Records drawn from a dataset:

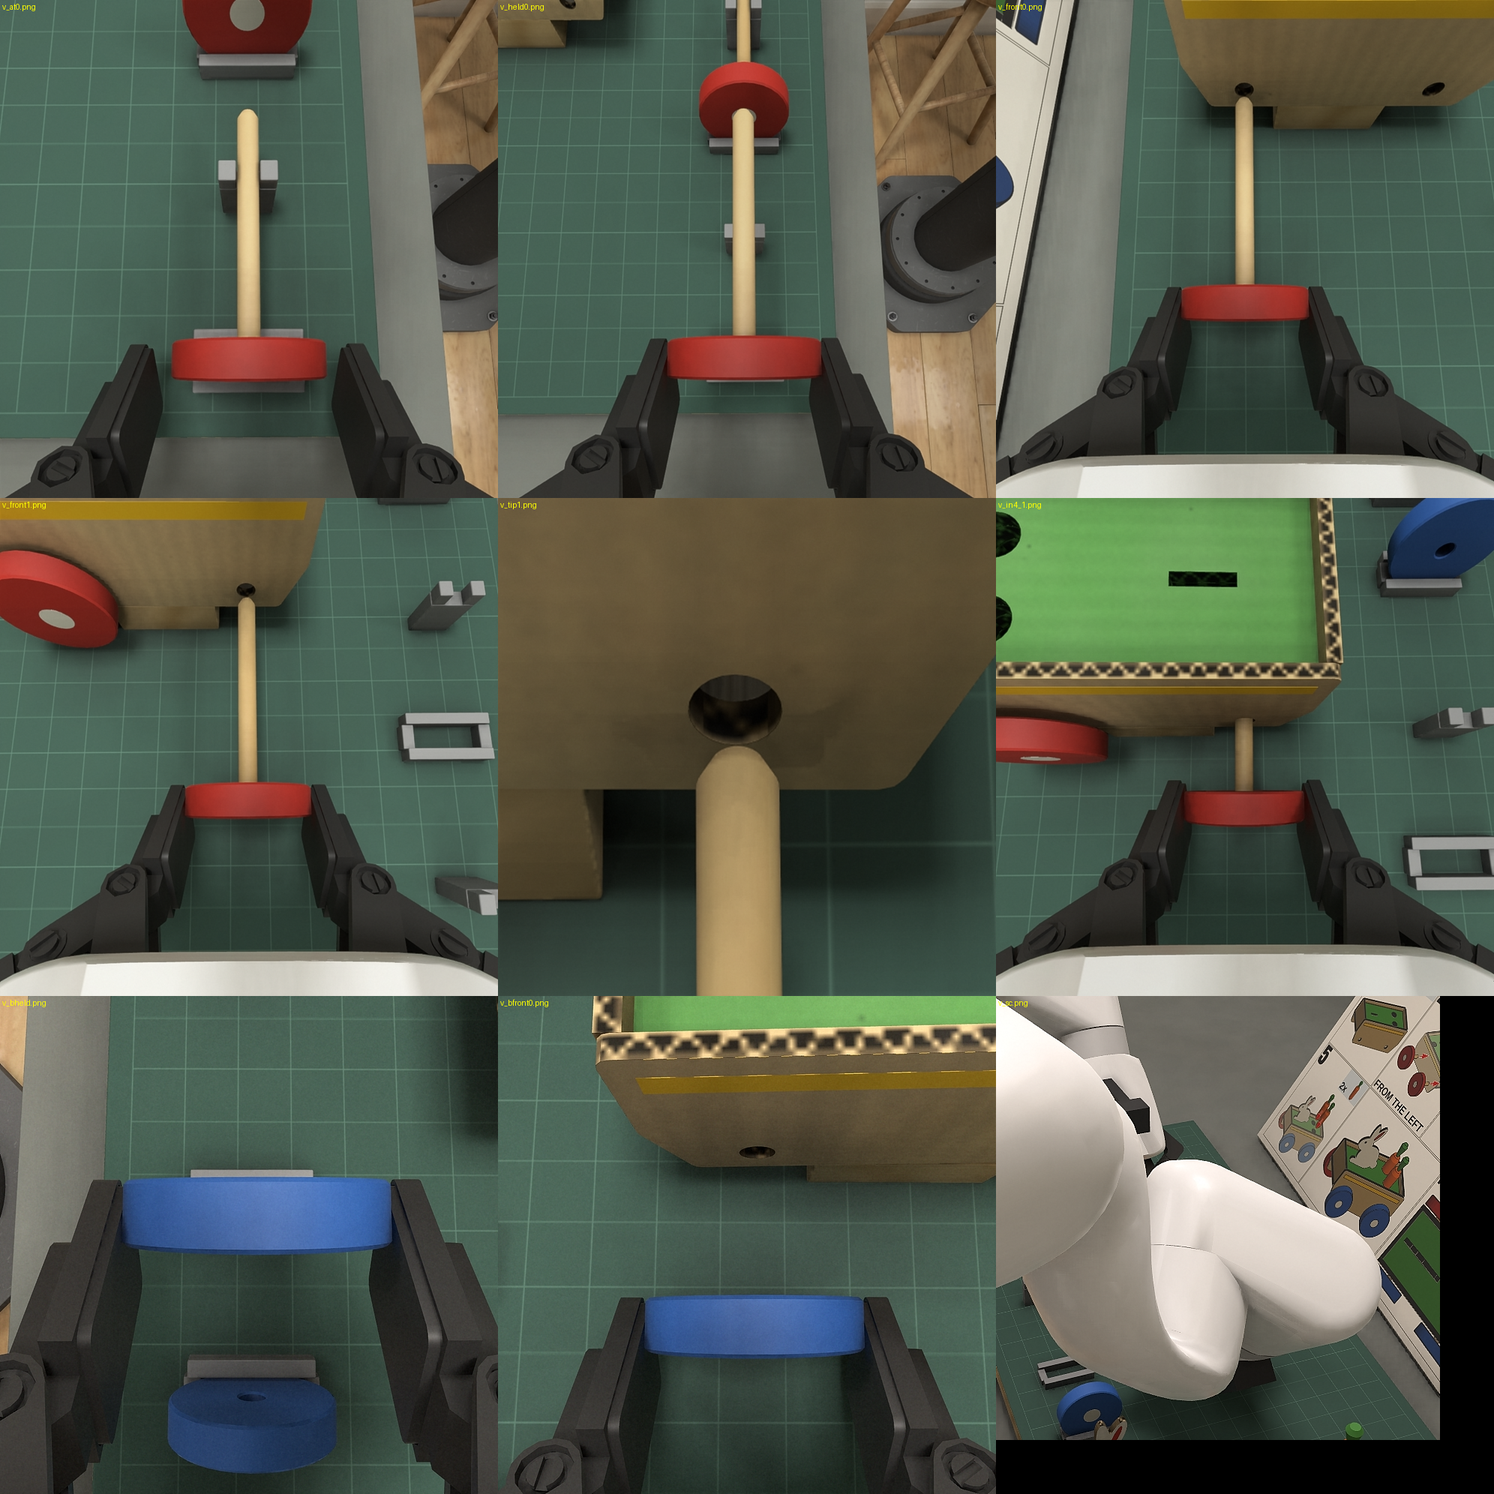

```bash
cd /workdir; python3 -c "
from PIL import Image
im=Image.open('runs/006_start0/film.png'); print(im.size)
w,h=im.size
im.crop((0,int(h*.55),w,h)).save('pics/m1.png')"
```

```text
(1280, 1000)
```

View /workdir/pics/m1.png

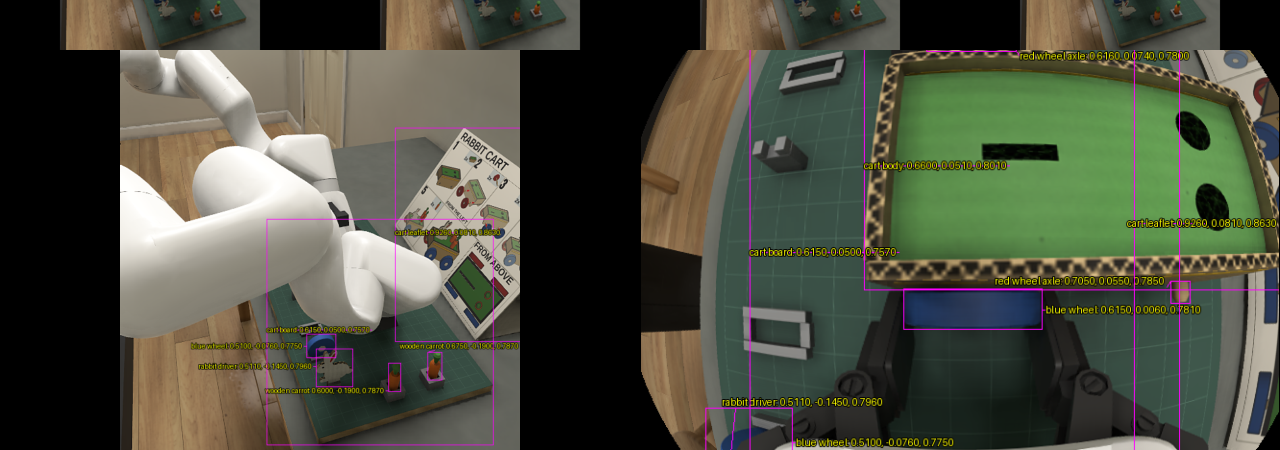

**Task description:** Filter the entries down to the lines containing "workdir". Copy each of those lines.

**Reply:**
cd /workdir; python3 -c "
View /workdir/pics/m1.png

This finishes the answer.